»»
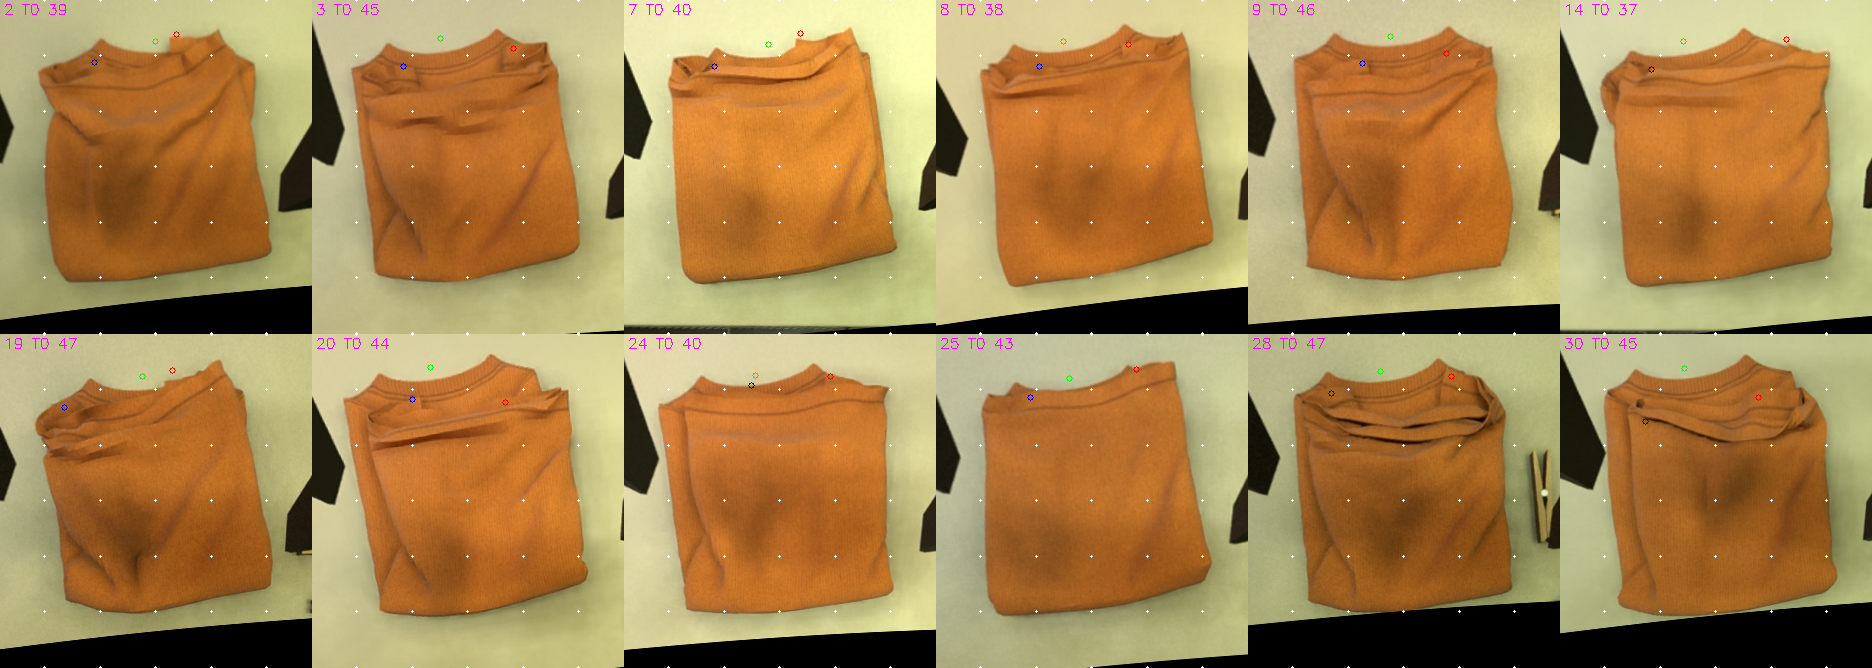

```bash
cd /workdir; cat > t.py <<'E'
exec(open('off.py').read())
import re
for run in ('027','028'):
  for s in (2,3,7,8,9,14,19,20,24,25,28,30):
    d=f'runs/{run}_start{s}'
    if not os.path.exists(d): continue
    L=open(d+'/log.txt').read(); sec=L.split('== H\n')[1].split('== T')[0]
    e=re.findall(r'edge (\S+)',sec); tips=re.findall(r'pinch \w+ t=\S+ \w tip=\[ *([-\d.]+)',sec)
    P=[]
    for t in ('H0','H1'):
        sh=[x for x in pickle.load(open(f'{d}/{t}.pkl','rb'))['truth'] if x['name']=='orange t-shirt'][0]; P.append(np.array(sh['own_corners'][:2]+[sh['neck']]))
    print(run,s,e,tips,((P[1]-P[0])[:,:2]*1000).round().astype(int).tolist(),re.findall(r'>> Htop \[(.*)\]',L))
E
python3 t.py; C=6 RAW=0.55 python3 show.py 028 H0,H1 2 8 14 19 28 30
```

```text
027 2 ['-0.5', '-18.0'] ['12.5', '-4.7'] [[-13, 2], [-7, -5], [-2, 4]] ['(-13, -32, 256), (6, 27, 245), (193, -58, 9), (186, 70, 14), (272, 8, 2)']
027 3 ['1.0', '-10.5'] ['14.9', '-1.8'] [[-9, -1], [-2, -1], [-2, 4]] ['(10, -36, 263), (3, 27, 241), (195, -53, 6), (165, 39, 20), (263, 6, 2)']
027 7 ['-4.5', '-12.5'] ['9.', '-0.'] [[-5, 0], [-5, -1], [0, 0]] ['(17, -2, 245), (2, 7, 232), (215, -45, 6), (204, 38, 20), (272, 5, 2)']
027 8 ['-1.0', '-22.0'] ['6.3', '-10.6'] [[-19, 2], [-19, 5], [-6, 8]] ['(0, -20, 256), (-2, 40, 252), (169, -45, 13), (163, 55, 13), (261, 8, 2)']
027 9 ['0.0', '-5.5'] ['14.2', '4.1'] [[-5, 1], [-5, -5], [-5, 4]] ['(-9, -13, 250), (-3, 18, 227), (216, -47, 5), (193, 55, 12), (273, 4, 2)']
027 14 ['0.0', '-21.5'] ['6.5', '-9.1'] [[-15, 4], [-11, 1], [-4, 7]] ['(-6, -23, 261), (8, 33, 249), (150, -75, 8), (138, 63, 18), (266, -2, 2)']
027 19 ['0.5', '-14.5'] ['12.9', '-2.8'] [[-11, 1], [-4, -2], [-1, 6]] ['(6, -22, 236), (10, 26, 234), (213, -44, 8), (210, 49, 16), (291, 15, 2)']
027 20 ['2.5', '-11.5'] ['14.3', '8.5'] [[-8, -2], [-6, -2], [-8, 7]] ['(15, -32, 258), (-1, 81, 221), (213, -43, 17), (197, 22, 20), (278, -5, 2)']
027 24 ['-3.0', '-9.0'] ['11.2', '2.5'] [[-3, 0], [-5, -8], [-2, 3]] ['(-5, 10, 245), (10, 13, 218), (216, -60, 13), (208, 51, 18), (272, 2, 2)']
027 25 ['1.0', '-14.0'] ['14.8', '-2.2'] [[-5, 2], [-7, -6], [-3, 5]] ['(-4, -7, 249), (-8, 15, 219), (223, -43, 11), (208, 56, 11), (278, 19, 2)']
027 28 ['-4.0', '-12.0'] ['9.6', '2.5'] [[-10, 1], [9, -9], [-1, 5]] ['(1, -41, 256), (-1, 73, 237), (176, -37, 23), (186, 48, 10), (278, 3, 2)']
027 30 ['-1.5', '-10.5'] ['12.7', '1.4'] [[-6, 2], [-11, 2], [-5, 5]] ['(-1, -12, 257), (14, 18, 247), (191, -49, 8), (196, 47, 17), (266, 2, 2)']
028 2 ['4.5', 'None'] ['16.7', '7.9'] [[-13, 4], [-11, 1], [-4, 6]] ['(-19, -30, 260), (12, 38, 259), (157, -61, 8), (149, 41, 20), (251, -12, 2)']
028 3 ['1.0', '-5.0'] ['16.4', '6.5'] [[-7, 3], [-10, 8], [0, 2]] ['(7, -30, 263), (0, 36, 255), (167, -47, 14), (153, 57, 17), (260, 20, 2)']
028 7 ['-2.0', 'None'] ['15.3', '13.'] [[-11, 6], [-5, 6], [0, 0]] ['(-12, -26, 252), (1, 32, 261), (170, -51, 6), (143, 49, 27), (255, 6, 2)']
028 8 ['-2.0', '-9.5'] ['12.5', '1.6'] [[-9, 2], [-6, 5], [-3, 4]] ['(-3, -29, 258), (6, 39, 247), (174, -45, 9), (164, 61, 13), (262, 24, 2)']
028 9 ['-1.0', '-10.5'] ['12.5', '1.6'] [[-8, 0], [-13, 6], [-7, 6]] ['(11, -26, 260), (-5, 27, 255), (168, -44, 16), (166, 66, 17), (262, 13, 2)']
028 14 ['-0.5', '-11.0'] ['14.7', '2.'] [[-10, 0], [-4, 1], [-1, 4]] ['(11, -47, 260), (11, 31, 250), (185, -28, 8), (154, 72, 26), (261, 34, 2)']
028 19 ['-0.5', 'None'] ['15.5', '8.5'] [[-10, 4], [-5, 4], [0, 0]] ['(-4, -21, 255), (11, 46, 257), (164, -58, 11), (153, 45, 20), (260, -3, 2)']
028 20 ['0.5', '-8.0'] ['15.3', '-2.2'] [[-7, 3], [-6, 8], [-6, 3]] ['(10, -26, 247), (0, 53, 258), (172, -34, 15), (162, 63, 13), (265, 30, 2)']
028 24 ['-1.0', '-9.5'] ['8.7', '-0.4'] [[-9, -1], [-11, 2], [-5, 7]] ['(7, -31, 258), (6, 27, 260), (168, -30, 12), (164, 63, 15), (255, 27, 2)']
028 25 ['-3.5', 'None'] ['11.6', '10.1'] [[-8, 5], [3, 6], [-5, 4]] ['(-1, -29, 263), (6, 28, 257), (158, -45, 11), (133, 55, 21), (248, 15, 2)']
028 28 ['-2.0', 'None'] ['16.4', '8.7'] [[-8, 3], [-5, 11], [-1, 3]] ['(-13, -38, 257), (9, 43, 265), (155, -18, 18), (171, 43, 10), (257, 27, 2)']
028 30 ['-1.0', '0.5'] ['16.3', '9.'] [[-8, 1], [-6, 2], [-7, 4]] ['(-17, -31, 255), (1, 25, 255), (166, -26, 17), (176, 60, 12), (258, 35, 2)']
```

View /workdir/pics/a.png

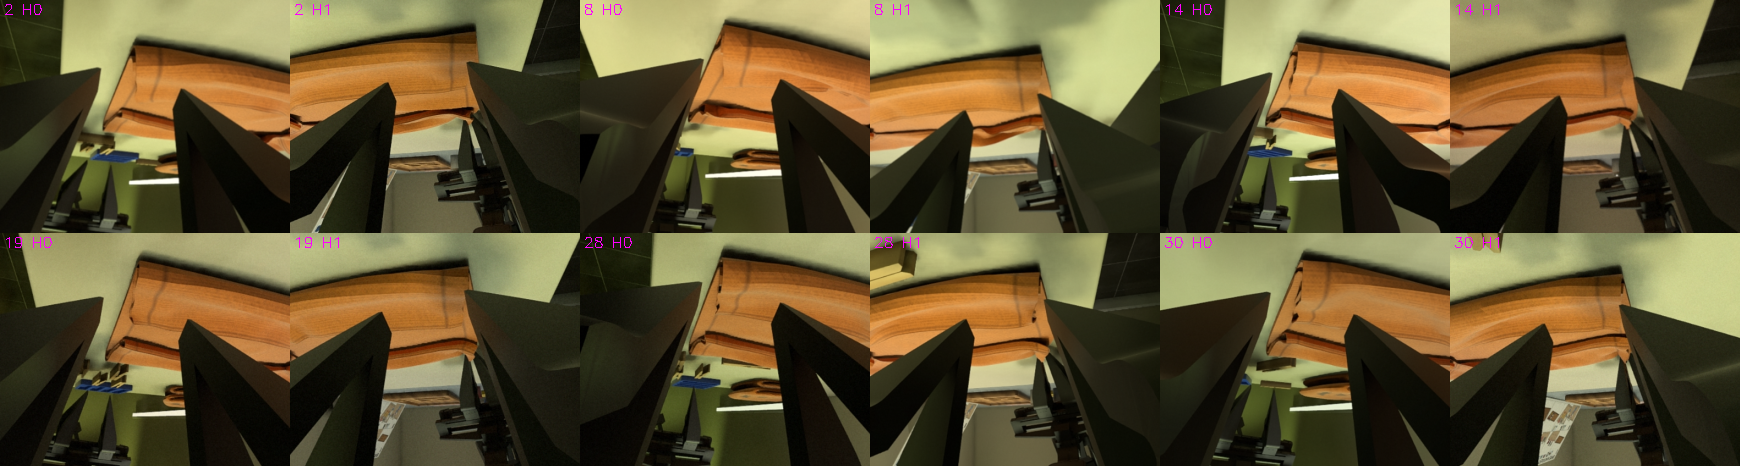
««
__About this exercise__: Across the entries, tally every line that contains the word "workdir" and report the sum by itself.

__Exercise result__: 2